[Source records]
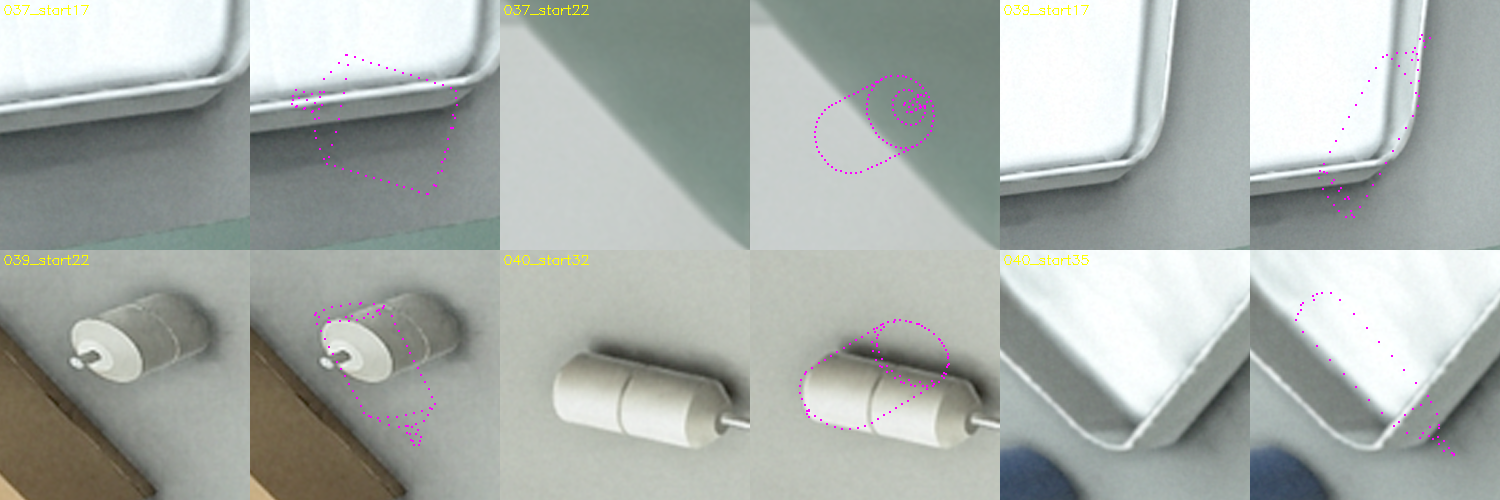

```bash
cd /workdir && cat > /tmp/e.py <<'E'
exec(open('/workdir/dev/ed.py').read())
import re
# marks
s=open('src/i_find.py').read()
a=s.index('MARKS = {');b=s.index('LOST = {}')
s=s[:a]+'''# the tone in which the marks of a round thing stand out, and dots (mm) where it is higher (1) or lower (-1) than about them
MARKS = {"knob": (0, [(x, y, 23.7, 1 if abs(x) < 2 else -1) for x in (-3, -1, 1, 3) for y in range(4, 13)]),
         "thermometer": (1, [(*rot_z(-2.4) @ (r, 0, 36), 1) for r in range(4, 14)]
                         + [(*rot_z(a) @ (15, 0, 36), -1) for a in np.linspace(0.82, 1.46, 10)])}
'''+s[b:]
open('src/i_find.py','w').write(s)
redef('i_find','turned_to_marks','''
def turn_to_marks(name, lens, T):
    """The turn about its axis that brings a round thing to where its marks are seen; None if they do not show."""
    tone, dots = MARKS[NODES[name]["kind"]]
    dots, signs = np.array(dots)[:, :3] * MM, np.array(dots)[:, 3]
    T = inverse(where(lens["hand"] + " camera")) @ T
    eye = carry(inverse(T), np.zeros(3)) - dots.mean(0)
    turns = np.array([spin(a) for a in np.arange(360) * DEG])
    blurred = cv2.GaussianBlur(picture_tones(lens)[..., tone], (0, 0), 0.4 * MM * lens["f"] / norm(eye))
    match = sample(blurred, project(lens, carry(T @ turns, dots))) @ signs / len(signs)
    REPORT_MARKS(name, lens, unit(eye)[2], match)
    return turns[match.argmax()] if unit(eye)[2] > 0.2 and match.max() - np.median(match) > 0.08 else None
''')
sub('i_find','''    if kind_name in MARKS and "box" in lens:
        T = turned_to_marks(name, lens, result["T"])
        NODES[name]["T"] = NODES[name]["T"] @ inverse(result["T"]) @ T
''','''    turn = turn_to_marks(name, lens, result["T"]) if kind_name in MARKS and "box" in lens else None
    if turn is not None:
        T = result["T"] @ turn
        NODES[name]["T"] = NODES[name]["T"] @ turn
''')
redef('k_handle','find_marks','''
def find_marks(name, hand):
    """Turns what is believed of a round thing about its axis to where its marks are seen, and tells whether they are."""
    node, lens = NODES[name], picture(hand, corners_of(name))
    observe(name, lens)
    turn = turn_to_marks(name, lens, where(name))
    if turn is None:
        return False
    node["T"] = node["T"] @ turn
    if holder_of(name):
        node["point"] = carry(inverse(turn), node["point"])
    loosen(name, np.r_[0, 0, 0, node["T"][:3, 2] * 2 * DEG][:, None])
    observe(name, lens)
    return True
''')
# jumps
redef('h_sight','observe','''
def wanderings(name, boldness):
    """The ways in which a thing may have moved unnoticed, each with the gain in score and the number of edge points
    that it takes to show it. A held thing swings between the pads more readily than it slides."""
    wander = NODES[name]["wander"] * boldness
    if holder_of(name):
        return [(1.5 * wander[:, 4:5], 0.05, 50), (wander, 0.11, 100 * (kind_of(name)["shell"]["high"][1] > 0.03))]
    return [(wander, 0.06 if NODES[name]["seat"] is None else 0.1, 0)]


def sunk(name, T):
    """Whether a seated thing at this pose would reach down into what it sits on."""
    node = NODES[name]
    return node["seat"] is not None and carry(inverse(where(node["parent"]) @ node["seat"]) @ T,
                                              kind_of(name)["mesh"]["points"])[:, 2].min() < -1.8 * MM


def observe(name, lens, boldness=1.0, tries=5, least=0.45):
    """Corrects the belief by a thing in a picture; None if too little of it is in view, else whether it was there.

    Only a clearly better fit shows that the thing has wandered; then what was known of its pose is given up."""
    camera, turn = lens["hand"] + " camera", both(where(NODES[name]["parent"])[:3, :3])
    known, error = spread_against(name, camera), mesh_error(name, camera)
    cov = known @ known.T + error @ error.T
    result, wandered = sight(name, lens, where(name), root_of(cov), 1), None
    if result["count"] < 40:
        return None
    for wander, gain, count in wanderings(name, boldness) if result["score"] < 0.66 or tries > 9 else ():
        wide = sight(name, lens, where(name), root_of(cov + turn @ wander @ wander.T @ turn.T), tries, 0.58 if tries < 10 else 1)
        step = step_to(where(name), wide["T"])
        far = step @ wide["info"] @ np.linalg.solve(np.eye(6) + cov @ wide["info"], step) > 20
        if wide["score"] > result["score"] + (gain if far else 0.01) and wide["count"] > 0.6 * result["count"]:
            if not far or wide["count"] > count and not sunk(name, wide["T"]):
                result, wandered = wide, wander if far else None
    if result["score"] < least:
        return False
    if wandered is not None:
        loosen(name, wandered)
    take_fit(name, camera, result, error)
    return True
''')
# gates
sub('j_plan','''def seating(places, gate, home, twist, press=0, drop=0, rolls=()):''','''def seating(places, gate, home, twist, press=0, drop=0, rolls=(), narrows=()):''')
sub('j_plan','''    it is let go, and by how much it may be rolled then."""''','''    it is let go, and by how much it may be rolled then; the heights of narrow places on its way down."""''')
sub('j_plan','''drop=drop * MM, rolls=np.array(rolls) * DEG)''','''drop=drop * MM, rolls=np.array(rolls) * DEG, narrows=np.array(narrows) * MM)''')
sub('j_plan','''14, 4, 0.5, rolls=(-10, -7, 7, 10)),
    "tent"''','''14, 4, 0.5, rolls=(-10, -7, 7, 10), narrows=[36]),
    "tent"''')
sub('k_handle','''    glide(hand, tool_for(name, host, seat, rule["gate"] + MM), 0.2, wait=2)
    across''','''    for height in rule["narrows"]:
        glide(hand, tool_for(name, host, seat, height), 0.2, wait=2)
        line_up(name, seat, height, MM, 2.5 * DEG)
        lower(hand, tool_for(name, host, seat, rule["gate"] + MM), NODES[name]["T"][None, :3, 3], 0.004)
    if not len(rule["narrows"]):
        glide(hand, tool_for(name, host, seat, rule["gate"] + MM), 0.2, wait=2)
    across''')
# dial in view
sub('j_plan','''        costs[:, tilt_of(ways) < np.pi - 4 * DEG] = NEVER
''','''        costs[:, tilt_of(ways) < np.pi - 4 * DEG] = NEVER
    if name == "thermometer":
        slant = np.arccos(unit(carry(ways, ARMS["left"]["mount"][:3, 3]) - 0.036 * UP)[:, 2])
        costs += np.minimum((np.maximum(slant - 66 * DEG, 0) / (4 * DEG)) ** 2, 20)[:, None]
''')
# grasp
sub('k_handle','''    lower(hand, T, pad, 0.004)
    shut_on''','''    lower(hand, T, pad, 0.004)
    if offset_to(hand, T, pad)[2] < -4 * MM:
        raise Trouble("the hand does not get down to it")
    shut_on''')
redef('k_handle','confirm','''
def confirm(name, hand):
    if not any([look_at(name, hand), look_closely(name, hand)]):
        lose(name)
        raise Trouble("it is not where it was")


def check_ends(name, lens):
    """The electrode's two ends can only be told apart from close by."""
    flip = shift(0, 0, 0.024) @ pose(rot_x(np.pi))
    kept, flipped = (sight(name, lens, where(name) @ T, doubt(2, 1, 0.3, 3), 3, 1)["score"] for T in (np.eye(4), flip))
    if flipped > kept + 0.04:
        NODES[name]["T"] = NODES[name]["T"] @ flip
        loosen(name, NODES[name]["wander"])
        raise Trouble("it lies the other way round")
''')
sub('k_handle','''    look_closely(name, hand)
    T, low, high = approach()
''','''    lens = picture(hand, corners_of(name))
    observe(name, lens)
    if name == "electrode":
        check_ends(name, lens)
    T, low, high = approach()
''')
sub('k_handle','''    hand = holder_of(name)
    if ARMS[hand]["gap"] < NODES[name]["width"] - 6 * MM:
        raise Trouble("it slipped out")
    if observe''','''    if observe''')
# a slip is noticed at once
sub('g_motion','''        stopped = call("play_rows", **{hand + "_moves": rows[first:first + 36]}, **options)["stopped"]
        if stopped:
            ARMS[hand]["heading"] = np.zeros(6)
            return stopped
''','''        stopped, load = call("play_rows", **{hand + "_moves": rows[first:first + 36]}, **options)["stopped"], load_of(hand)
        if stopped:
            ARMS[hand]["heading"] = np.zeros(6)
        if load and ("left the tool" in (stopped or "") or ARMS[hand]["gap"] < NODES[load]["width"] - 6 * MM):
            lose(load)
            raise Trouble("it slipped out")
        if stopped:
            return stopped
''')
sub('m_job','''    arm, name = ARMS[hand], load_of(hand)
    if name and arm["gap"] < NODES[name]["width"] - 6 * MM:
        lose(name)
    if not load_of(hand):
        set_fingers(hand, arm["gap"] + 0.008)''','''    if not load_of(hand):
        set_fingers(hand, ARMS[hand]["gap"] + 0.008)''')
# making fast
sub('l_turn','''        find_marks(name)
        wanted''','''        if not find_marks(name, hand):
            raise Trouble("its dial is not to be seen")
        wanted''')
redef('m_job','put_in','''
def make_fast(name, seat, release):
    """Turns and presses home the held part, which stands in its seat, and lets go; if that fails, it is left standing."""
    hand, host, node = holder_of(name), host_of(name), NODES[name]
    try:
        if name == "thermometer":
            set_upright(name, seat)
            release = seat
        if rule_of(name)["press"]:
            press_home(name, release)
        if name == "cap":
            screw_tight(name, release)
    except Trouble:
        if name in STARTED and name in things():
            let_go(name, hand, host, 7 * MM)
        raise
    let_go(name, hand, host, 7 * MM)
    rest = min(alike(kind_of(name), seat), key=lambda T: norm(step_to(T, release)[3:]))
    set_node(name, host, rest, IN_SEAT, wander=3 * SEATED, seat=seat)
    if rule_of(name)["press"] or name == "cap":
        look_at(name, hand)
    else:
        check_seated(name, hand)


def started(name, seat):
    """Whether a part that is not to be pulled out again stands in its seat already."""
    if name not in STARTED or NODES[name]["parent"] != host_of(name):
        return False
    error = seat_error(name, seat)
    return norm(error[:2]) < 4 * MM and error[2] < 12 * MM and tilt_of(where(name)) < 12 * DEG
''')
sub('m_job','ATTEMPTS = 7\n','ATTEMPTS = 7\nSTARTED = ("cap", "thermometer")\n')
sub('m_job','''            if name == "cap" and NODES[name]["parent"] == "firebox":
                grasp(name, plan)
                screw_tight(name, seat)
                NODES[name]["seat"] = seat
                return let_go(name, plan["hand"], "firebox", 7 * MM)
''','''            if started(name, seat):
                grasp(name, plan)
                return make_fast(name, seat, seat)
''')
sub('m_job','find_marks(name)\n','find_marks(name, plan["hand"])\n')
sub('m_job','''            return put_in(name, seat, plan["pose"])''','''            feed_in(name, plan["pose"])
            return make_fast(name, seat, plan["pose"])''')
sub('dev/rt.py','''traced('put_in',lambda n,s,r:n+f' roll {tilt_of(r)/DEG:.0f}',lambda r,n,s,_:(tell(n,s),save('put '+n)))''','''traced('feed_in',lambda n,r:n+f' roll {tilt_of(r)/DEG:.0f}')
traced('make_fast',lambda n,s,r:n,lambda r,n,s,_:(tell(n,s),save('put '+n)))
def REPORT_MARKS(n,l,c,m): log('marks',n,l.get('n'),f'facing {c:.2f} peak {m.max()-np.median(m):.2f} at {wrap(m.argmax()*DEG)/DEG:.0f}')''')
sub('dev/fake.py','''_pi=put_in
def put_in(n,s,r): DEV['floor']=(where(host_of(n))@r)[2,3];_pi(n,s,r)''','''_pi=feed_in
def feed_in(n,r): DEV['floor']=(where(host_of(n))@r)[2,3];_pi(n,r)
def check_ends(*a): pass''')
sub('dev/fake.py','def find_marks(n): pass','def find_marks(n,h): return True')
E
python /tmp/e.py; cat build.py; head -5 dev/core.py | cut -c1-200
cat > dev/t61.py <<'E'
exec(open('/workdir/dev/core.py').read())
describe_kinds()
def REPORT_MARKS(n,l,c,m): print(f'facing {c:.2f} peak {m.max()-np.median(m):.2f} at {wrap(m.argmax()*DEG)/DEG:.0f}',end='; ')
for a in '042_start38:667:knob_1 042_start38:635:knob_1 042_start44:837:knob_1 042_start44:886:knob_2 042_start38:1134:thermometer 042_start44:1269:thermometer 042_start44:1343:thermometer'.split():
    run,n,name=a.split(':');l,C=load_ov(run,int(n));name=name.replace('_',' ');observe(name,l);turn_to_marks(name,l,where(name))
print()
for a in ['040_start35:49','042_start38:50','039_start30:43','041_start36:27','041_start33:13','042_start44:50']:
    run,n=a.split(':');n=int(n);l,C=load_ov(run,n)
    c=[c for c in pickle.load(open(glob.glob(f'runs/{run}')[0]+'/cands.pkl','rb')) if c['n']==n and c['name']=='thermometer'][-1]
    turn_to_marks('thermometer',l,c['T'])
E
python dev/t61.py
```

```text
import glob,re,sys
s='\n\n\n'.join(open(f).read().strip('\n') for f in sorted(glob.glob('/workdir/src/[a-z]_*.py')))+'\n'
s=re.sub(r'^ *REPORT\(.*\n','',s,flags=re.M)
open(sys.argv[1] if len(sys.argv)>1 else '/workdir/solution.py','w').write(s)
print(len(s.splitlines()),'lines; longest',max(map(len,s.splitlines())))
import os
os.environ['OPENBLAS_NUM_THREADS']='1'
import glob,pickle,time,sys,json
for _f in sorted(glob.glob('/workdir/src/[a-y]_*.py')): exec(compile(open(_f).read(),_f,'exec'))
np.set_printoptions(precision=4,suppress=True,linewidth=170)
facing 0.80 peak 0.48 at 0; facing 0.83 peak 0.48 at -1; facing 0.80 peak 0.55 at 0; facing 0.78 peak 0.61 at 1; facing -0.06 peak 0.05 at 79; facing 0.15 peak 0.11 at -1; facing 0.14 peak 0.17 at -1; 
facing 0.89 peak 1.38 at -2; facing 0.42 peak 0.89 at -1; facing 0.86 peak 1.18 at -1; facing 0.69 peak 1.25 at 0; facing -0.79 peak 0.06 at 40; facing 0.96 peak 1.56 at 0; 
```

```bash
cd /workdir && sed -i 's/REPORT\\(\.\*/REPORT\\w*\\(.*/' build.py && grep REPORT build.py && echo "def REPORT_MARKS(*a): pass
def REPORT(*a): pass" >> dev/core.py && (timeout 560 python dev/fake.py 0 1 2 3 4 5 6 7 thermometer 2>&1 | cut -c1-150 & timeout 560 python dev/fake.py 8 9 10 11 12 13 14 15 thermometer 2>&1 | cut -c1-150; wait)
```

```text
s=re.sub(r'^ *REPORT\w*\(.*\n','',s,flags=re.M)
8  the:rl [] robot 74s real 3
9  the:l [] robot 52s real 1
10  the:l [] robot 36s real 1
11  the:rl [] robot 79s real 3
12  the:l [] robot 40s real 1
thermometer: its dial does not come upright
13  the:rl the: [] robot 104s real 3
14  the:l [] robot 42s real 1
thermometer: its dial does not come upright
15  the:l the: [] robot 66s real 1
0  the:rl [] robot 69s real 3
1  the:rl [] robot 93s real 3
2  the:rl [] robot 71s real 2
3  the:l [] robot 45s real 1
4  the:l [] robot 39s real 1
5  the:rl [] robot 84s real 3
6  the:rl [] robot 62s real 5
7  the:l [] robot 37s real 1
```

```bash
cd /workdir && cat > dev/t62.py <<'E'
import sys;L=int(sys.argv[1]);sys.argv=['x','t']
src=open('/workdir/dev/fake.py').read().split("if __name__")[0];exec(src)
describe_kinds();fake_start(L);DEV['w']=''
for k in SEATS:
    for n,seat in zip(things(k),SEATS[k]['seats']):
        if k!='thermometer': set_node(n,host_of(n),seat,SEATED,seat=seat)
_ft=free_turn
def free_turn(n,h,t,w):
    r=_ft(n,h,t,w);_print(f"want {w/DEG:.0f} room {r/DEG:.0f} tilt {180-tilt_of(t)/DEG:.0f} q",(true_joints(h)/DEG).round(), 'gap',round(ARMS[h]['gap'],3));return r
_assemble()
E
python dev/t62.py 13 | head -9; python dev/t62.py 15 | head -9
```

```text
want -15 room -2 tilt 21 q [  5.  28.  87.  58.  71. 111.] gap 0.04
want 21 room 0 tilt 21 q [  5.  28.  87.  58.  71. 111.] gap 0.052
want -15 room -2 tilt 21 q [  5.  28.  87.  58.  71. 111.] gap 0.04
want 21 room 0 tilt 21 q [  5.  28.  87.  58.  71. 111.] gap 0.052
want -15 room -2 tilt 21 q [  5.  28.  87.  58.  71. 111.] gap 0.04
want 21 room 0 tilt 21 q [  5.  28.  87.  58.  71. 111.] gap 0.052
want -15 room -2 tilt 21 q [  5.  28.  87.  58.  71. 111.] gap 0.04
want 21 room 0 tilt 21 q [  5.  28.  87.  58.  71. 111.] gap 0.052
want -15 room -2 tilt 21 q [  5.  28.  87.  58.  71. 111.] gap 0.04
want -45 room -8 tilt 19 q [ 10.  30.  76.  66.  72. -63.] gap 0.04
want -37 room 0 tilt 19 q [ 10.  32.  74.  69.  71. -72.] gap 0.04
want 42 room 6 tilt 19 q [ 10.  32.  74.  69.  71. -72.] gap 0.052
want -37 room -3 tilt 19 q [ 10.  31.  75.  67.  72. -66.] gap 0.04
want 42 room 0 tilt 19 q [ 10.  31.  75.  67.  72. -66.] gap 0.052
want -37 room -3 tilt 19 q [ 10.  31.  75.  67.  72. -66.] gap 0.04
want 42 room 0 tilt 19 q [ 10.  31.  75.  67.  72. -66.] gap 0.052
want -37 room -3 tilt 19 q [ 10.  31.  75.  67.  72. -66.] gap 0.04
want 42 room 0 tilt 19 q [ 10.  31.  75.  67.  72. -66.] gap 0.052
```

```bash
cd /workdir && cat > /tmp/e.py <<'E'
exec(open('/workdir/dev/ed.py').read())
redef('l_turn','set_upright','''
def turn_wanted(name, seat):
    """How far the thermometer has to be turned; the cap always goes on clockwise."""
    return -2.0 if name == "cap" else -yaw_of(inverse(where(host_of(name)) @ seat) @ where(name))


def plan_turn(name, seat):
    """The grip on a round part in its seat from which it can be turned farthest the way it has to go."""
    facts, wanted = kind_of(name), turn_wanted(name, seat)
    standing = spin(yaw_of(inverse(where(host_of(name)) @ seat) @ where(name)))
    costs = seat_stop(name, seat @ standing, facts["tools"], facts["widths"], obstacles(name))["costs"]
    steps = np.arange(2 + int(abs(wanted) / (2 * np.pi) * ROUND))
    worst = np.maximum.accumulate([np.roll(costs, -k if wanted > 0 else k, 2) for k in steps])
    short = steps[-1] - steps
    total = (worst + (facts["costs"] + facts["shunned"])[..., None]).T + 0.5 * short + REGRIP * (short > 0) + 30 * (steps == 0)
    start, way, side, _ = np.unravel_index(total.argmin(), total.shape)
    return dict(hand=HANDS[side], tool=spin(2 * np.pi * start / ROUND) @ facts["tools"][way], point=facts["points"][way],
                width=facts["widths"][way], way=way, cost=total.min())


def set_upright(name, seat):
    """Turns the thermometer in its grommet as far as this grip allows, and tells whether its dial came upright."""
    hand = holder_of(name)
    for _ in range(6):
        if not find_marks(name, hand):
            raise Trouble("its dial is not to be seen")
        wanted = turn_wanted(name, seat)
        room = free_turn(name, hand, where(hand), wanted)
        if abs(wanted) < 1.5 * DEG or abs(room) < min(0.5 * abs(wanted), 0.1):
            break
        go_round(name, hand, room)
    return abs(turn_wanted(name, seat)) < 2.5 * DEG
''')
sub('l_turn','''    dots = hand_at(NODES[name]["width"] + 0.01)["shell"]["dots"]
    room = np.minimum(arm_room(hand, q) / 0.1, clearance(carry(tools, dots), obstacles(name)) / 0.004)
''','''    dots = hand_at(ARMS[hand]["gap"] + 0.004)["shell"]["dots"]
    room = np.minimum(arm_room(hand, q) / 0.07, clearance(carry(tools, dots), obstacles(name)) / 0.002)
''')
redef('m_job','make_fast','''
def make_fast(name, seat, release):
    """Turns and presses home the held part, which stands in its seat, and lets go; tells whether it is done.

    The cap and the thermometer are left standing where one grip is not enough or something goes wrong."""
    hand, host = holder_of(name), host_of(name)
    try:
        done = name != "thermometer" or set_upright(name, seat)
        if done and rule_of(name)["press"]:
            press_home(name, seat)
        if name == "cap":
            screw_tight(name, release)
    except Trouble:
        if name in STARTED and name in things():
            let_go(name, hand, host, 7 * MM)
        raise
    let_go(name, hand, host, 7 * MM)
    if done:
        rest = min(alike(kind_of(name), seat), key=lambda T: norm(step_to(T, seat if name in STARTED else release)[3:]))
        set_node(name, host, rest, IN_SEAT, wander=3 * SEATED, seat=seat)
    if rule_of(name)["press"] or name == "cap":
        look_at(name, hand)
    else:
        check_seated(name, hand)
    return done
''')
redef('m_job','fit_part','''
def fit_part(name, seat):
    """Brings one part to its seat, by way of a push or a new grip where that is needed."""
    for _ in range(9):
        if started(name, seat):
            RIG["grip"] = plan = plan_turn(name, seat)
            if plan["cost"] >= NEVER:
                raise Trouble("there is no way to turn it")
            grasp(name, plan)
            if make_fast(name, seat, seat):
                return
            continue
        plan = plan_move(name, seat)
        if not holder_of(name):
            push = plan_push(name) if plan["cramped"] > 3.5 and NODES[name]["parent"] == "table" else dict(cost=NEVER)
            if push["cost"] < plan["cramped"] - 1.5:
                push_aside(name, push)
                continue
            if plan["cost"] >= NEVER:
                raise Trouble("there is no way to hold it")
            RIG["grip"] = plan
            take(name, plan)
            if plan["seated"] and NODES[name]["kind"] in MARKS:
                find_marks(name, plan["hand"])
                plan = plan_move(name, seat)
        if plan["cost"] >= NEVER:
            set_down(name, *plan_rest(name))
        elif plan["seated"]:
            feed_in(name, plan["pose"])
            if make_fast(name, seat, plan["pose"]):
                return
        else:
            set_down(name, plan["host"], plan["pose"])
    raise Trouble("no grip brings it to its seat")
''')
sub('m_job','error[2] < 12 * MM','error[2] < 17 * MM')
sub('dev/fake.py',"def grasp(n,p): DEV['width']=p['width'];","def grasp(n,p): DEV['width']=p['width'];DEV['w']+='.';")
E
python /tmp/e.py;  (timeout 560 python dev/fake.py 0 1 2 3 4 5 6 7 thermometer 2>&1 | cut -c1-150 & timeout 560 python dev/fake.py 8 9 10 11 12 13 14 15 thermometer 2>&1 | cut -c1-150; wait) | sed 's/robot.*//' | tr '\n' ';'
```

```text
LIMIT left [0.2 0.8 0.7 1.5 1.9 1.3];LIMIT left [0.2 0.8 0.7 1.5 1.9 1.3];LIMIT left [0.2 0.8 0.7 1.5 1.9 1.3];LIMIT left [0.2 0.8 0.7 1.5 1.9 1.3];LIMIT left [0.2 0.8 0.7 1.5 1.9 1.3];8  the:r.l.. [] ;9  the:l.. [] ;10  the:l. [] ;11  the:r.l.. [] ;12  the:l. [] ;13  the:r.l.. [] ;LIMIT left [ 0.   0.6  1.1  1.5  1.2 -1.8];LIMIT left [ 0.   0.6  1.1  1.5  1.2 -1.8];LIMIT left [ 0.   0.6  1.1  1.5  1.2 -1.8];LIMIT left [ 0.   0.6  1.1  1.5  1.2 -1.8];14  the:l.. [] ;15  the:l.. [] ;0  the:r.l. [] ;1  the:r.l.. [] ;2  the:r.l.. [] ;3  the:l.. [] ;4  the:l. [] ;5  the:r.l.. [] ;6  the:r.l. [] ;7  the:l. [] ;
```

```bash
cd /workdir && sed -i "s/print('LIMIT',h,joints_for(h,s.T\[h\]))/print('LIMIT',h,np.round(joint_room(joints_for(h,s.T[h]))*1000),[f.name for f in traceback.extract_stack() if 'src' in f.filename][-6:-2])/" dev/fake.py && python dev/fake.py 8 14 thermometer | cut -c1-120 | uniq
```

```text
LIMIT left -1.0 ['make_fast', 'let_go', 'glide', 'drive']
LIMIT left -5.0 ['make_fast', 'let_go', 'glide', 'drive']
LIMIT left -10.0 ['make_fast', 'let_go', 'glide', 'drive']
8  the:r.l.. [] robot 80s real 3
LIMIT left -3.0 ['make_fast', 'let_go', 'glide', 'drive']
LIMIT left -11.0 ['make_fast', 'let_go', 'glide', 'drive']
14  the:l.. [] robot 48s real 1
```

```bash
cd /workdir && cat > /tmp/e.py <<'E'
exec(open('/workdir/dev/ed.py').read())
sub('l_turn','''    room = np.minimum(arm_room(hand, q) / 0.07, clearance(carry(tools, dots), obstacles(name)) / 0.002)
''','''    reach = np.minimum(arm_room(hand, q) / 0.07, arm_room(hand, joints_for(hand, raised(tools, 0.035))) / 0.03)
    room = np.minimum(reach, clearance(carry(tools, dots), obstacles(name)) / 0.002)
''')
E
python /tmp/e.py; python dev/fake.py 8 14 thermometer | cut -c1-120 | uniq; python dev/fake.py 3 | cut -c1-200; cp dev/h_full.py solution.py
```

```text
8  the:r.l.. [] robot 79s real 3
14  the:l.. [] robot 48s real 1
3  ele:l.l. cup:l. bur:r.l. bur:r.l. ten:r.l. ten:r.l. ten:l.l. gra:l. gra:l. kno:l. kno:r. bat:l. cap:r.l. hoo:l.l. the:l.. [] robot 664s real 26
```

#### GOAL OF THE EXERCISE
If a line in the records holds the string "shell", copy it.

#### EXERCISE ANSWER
        return [(1.5 * wander[:, 4:5], 0.05, 50), (wander, 0.11, 100 * (kind_of(name)["shell"]["high"][1] > 0.03))]
sub('l_turn','''    dots = hand_at(NODES[name]["width"] + 0.01)["shell"]["dots"]
''','''    dots = hand_at(ARMS[hand]["gap"] + 0.004)["shell"]["dots"]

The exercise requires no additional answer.